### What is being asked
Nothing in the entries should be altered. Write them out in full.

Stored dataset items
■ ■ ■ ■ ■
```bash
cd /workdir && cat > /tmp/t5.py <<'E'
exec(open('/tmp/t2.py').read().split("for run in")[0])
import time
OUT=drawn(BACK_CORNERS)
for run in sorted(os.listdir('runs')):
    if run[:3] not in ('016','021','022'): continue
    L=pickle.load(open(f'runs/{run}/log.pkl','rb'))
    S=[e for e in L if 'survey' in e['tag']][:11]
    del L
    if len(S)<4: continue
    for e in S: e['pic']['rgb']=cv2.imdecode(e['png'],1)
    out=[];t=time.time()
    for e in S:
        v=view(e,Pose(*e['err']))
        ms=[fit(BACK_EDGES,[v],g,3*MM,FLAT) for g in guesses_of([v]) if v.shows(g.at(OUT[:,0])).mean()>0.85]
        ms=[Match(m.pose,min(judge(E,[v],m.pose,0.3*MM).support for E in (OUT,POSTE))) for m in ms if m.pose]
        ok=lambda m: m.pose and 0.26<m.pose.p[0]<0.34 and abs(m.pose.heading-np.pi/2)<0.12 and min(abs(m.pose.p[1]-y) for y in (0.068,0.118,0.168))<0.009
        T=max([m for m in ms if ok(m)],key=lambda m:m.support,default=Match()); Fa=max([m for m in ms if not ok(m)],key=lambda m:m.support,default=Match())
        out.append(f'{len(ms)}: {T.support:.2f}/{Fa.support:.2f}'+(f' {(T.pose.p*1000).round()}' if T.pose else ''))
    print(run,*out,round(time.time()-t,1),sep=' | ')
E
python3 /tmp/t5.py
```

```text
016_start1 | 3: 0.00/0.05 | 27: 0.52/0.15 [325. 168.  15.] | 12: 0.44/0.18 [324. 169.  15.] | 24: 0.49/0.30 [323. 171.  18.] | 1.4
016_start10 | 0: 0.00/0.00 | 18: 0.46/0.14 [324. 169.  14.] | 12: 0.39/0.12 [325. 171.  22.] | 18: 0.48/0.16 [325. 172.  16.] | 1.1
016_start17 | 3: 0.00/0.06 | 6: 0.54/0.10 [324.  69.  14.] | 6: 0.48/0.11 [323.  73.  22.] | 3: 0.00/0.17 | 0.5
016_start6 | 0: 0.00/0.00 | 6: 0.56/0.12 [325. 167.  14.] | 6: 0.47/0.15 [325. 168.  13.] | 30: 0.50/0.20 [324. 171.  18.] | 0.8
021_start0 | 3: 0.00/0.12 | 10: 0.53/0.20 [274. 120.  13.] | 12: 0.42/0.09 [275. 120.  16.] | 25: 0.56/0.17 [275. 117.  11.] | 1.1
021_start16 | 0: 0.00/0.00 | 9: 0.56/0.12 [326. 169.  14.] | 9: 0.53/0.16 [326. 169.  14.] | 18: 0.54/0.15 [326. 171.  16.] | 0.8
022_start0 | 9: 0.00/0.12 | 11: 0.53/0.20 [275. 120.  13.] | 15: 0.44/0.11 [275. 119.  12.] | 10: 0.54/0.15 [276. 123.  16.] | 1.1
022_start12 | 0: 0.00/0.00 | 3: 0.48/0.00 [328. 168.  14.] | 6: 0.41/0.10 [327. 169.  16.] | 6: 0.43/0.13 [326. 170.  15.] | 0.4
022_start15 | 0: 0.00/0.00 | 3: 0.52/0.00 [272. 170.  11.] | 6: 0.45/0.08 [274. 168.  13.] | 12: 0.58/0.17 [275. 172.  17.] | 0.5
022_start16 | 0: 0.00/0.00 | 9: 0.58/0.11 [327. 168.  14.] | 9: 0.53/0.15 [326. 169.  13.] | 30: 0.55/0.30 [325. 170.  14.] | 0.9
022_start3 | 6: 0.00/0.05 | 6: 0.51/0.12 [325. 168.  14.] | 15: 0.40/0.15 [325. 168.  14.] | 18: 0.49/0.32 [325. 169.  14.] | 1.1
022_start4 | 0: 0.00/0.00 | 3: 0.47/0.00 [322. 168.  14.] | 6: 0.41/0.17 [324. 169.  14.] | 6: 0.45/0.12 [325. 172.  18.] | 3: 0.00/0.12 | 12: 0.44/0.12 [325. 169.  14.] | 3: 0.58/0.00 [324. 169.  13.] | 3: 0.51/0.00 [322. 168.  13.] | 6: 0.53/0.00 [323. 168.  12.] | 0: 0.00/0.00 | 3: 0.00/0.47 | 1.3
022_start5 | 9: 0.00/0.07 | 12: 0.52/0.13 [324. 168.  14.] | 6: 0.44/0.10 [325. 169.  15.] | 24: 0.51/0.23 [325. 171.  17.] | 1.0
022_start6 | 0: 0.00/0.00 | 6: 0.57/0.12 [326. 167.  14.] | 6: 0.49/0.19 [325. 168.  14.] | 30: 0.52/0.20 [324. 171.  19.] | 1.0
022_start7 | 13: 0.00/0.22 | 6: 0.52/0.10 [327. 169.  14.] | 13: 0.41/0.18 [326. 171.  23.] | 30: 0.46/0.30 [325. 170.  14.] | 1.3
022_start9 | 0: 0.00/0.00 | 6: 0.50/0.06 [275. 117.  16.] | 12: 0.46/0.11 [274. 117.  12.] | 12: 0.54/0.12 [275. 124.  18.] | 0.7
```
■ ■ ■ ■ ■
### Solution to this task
```bash
cd /workdir && cat > /tmp/t5.py <<'E'
exec(open('/tmp/t2.py').read().split("for run in")[0])
import time
OUT=drawn(BACK_CORNERS)
for run in sorted(os.listdir('runs')):
    if run[:3] not in ('016','021','022'): continue
    L=pickle.load(open(f'runs/{run}/log.pkl','rb'))
    S=[e for e in L if 'survey' in e['tag']][:11]
    del L
    if len(S)<4: continue
    for e in S: e['pic']['rgb']=cv2.imdecode(e['png'],1)
    out=[];t=time.time()
    for e in S:
        v=view(e,Pose(*e['err']))
        ms=[fit(BACK_EDGES,[v],g,3*MM,FLAT) for g in guesses_of([v]) if v.shows(g.at(OUT[:,0])).mean()>0.85]
        ms=[Match(m.pose,min(judge(E,[v],m.pose,0.3*MM).support for E in (OUT,POSTE))) for m in ms if m.pose]
        ok=lambda m: m.pose and 0.26<m.pose.p[0]<0.34 and abs(m.pose.heading-np.pi/2)<0.12 and min(abs(m.pose.p[1]-y) for y in (0.068,0.118,0.168))<0.009
        T=max([m for m in ms if ok(m)],key=lambda m:m.support,default=Match()); Fa=max([m for m in ms if not ok(m)],key=lambda m:m.support,default=Match())
        out.append(f'{len(ms)}: {T.support:.2f}/{Fa.support:.2f}'+(f' {(T.pose.p*1000).round()}' if T.pose else ''))
    print(run,*out,round(time.time()-t,1),sep=' | ')
E
python3 /tmp/t5.py
```

```text
016_start1 | 3: 0.00/0.05 | 27: 0.52/0.15 [325. 168.  15.] | 12: 0.44/0.18 [324. 169.  15.] | 24: 0.49/0.30 [323. 171.  18.] | 1.4
016_start10 | 0: 0.00/0.00 | 18: 0.46/0.14 [324. 169.  14.] | 12: 0.39/0.12 [325. 171.  22.] | 18: 0.48/0.16 [325. 172.  16.] | 1.1
016_start17 | 3: 0.00/0.06 | 6: 0.54/0.10 [324.  69.  14.] | 6: 0.48/0.11 [323.  73.  22.] | 3: 0.00/0.17 | 0.5
016_start6 | 0: 0.00/0.00 | 6: 0.56/0.12 [325. 167.  14.] | 6: 0.47/0.15 [325. 168.  13.] | 30: 0.50/0.20 [324. 171.  18.] | 0.8
021_start0 | 3: 0.00/0.12 | 10: 0.53/0.20 [274. 120.  13.] | 12: 0.42/0.09 [275. 120.  16.] | 25: 0.56/0.17 [275. 117.  11.] | 1.1
021_start16 | 0: 0.00/0.00 | 9: 0.56/0.12 [326. 169.  14.] | 9: 0.53/0.16 [326. 169.  14.] | 18: 0.54/0.15 [326. 171.  16.] | 0.8
022_start0 | 9: 0.00/0.12 | 11: 0.53/0.20 [275. 120.  13.] | 15: 0.44/0.11 [275. 119.  12.] | 10: 0.54/0.15 [276. 123.  16.] | 1.1
022_start12 | 0: 0.00/0.00 | 3: 0.48/0.00 [328. 168.  14.] | 6: 0.41/0.10 [327. 169.  16.] | 6: 0.43/0.13 [326. 170.  15.] | 0.4
022_start15 | 0: 0.00/0.00 | 3: 0.52/0.00 [272. 170.  11.] | 6: 0.45/0.08 [274. 168.  13.] | 12: 0.58/0.17 [275. 172.  17.] | 0.5
022_start16 | 0: 0.00/0.00 | 9: 0.58/0.11 [327. 168.  14.] | 9: 0.53/0.15 [326. 169.  13.] | 30: 0.55/0.30 [325. 170.  14.] | 0.9
022_start3 | 6: 0.00/0.05 | 6: 0.51/0.12 [325. 168.  14.] | 15: 0.40/0.15 [325. 168.  14.] | 18: 0.49/0.32 [325. 169.  14.] | 1.1
022_start4 | 0: 0.00/0.00 | 3: 0.47/0.00 [322. 168.  14.] | 6: 0.41/0.17 [324. 169.  14.] | 6: 0.45/0.12 [325. 172.  18.] | 3: 0.00/0.12 | 12: 0.44/0.12 [325. 169.  14.] | 3: 0.58/0.00 [324. 169.  13.] | 3: 0.51/0.00 [322. 168.  13.] | 6: 0.53/0.00 [323. 168.  12.] | 0: 0.00/0.00 | 3: 0.00/0.47 | 1.3
022_start5 | 9: 0.00/0.07 | 12: 0.52/0.13 [324. 168.  14.] | 6: 0.44/0.10 [325. 169.  15.] | 24: 0.51/0.23 [325. 171.  17.] | 1.0
022_start6 | 0: 0.00/0.00 | 6: 0.57/0.12 [326. 167.  14.] | 6: 0.49/0.19 [325. 168.  14.] | 30: 0.52/0.20 [324. 171.  19.] | 1.0
022_start7 | 13: 0.00/0.22 | 6: 0.52/0.10 [327. 169.  14.] | 13: 0.41/0.18 [326. 171.  23.] | 30: 0.46/0.30 [325. 170.  14.] | 1.3
022_start9 | 0: 0.00/0.00 | 6: 0.50/0.06 [275. 117.  16.] | 12: 0.46/0.11 [274. 117.  12.] | 12: 0.54/0.12 [275. 124.  18.] | 0.7
```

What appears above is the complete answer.